Allegations Against Trump’s V.A. May Result In The White House Dropping Their Top Pick

Just days after his nomination, President Trumps pick to lead the Department of Veterans Affairs might be dropping out.

President Trump nominated White House physician Dr. Ronny L. Jackson to fill the post. However, the backlash might keep Jackson from ever getting to the position.

The investigation into Jackson during his consideration for the position has led to accusations that he oversaw a hostile work environment, improperly dispensed prescription drugs, and possibly drank while on the job.

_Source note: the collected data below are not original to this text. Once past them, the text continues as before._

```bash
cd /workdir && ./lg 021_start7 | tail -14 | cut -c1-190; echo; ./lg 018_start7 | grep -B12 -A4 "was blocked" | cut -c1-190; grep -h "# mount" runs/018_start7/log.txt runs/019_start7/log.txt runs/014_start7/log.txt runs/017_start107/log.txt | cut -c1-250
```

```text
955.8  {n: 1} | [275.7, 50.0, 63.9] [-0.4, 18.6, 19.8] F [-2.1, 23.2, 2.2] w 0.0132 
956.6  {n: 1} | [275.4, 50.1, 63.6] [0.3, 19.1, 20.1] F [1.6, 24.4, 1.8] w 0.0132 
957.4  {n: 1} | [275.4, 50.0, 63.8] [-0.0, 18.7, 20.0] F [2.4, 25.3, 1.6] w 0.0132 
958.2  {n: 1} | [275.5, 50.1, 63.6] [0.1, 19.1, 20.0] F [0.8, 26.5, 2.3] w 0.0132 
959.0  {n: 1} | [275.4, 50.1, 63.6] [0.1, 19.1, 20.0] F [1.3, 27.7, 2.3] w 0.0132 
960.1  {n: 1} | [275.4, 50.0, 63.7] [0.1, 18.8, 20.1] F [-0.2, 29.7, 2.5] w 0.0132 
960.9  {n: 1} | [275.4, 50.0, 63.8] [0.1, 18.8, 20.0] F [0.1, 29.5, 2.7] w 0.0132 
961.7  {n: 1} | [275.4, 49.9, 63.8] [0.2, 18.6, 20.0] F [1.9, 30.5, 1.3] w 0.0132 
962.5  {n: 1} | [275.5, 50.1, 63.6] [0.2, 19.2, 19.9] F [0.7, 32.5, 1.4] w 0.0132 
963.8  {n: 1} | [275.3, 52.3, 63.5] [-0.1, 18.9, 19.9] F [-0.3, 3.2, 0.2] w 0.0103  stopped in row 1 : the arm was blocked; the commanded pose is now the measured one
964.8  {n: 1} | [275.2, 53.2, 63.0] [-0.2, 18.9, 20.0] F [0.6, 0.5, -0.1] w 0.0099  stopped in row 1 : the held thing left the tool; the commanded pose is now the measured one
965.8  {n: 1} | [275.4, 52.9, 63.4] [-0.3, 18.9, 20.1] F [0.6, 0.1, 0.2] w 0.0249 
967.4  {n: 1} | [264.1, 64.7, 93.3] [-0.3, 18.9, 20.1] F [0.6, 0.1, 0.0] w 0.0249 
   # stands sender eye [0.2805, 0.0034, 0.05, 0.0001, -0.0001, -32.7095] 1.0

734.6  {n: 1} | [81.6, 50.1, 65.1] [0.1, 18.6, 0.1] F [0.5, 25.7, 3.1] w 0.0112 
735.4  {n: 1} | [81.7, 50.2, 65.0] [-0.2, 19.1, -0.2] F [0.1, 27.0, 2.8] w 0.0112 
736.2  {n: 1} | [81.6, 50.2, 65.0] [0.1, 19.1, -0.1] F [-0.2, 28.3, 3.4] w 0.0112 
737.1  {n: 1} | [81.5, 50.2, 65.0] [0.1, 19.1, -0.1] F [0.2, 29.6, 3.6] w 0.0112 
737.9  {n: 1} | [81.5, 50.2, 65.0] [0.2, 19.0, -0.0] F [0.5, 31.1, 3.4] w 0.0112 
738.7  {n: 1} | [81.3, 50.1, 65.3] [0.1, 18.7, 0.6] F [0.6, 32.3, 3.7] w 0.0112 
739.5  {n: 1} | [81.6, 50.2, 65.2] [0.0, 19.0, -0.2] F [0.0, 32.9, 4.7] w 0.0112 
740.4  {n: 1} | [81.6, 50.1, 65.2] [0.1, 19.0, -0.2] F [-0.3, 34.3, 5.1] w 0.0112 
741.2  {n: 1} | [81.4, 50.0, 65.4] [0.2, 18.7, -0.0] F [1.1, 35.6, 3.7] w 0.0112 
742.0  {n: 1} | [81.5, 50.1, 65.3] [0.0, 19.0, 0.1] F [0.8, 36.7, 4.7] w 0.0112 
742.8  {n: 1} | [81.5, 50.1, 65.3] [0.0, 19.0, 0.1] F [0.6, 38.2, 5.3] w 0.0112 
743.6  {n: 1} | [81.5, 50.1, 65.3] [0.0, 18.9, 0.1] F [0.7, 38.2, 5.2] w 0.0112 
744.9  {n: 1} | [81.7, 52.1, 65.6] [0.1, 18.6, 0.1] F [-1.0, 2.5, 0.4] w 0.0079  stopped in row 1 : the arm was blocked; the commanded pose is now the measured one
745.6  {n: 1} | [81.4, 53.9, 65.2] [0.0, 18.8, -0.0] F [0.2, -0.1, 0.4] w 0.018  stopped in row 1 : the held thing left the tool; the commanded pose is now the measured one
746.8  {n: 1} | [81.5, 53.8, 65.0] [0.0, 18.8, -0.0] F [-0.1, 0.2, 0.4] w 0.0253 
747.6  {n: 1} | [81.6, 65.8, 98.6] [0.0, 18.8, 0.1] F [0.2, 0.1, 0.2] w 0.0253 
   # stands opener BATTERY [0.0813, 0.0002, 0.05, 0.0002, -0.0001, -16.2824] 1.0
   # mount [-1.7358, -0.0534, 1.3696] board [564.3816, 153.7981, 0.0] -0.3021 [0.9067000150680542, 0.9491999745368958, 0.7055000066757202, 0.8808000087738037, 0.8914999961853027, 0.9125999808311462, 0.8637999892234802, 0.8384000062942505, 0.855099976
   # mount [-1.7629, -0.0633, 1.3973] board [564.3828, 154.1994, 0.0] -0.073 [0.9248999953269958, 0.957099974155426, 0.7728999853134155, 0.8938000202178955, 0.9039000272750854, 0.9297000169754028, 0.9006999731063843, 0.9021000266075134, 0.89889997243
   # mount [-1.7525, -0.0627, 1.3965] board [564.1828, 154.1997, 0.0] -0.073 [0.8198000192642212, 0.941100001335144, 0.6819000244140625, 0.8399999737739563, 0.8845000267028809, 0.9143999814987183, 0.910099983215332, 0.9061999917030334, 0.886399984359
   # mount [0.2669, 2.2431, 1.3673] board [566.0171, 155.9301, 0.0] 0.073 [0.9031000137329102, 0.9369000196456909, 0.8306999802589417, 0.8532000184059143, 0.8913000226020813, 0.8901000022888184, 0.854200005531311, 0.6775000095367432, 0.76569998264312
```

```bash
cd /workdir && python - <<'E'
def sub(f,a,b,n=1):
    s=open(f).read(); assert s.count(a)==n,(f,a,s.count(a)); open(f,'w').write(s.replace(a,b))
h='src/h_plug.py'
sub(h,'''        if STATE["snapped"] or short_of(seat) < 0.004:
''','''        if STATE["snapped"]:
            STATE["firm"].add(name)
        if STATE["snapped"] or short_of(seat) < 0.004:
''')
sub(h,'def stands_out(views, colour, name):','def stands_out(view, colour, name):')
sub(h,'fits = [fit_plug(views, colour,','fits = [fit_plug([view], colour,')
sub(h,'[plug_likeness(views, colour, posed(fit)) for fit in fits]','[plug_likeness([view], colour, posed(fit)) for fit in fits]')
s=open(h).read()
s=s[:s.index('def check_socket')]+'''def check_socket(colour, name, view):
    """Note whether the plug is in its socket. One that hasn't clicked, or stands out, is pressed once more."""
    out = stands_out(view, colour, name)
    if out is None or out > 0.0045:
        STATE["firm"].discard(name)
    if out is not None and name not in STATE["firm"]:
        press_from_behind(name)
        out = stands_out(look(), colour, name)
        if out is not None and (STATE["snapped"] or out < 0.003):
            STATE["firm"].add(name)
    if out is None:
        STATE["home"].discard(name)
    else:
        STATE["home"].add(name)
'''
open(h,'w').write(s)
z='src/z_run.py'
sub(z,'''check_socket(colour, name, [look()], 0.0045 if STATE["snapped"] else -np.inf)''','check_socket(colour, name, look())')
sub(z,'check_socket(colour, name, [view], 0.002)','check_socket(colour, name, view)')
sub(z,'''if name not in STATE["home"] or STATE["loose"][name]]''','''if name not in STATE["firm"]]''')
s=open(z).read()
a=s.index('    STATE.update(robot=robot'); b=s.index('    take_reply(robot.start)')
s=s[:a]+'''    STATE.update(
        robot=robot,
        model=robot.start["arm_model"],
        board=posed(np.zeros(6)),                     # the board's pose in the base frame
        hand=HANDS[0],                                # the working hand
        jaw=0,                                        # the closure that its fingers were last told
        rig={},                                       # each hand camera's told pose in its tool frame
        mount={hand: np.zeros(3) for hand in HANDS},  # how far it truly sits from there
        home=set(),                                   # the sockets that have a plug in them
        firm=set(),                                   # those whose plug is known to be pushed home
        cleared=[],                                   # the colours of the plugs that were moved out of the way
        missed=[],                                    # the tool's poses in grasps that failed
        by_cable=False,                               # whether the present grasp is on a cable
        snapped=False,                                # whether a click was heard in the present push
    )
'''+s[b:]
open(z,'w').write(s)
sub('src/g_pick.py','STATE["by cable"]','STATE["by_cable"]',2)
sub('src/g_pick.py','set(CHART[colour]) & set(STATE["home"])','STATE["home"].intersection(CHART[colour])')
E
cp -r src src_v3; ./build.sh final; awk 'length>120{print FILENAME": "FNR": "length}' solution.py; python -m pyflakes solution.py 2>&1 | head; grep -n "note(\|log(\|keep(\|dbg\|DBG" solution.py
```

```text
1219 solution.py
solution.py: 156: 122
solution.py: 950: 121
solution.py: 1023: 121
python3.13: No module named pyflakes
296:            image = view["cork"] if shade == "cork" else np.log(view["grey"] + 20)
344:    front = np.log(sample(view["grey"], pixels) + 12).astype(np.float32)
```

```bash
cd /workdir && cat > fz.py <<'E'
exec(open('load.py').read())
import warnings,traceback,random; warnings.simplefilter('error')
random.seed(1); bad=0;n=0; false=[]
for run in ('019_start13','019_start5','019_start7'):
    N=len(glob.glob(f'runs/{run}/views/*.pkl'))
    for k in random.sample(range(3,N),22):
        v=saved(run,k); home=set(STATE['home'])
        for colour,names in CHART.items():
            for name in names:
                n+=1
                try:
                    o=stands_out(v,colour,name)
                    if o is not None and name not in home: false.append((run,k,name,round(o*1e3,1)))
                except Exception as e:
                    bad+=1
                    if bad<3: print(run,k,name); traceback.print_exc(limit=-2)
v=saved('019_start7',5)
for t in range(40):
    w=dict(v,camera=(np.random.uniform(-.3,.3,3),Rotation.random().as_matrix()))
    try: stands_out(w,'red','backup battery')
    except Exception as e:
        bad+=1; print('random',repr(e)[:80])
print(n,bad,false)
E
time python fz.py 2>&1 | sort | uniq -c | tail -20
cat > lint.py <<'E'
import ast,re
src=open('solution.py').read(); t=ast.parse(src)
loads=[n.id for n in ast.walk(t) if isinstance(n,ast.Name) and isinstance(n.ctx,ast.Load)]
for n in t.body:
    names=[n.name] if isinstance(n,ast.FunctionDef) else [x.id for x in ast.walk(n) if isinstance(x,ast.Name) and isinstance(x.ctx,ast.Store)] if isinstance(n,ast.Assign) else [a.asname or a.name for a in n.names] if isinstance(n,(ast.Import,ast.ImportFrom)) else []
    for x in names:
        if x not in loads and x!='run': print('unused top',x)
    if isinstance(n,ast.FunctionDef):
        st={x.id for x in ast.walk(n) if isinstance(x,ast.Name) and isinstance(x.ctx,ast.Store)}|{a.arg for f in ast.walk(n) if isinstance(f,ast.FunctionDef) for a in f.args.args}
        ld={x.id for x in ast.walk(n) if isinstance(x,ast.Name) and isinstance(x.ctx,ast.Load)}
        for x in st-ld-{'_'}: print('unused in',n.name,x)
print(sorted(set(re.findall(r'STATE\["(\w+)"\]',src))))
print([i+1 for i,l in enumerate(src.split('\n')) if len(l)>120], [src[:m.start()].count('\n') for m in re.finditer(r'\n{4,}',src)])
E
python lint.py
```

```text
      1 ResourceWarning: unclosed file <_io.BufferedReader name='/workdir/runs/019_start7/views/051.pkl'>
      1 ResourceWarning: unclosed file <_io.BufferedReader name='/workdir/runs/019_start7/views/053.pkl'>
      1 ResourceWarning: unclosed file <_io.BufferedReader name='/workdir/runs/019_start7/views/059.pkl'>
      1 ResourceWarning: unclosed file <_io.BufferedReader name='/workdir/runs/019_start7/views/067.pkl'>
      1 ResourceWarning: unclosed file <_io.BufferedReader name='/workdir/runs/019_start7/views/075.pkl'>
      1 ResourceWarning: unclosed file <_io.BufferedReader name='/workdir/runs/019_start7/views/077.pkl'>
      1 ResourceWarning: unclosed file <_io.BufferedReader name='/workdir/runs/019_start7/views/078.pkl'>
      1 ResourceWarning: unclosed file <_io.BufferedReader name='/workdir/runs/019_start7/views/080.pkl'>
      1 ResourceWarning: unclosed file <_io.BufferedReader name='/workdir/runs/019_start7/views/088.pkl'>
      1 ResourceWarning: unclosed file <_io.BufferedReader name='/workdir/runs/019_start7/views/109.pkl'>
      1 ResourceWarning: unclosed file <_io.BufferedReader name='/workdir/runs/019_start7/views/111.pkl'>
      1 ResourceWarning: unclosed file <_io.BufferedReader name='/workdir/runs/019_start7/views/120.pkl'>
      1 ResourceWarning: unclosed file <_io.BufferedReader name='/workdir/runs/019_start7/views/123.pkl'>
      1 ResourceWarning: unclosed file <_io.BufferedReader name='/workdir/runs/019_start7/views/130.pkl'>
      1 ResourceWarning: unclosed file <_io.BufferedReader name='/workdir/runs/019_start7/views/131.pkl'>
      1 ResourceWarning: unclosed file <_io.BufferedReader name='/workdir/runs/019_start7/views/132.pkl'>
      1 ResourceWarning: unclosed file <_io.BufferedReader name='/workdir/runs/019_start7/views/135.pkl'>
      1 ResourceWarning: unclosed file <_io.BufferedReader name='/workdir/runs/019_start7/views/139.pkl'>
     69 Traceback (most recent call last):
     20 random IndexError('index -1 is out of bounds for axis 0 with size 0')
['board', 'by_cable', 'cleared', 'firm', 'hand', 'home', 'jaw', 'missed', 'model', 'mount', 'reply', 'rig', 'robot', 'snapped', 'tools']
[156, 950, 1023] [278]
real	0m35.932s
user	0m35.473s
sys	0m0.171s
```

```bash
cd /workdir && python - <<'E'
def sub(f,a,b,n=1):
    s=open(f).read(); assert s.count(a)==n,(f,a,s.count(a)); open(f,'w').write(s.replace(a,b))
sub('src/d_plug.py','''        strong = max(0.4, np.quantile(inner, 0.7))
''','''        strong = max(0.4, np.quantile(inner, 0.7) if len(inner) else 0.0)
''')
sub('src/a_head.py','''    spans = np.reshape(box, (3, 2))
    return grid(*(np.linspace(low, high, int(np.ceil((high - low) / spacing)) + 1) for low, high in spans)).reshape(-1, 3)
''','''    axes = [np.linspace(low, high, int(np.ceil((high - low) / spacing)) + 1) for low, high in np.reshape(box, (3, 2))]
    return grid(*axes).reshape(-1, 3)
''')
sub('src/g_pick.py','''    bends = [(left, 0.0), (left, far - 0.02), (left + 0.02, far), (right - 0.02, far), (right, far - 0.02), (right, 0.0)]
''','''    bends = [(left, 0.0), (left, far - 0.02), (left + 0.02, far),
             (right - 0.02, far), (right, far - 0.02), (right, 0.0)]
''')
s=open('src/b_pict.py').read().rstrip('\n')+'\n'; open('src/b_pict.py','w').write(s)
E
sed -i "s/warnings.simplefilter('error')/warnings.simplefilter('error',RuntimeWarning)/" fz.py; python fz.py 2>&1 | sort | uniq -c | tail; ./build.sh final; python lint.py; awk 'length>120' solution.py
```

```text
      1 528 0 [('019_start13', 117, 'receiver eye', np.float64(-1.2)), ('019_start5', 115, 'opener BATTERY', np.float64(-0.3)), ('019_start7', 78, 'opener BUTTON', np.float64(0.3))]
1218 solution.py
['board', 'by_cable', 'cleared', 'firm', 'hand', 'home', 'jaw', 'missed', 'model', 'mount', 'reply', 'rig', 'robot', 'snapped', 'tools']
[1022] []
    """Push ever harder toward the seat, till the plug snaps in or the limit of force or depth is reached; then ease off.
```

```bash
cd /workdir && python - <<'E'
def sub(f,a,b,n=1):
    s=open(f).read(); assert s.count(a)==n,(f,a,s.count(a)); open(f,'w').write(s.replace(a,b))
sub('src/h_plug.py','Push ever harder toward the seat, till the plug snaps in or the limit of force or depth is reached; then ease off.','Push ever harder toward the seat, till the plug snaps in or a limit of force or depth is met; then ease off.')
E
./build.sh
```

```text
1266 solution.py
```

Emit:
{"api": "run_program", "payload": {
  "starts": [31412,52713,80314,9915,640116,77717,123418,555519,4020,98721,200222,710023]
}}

Despite these accusations, the president still is in full support of Jackson, saying in a press conference on Tuesday that he believed Jackson is “one of the finest people that I have ever met,” in what was a huge show of public support. However, he also insinuated Jackson might soon withdraw from the nomination, because of the attacks.

“I don’t want to put a man through a process like this,” Mr. Trump said. “The fact is, I wouldn’t do it. What does he need it for?”

Unlike most of the contentions in Washington, the concerns about Jackson have been bipartisan. Questions were raised after Senate Veterans Affairs Committee interviews with more than 20 people, including current and former military personnel who had worked with Jackson.

The investigation began with Jackson’s work in the White House. After the 20 interviews were done with Jackson’s former and current associates, both Republican and Democratic leaders announced on Tuesday that they would be indefinitely postponing Jackson’s confirmation hearing, which originally was planned for today (Wednesday), “in light of new information presented to the committee.”

“We take very seriously our constitutional duty to thoroughly and carefully vet each nominee sent to the Senate for confirmation,” said Senators Johnny Isakson of Georgia, the committee chairman, and Jon Tester of Montana, its top Democrat, in a joint statement. “We will continue looking into these serious allegations.”

Jackson has given no indication he plans to withdraw. Even when speaking with Capitol Hill reporters before meeting with a Republican congressman on Tuesday, he only spoke positively about the possibility of his moving through the confirmation process.

“I’m looking forward to getting it rescheduled and answering everybody’s questions.”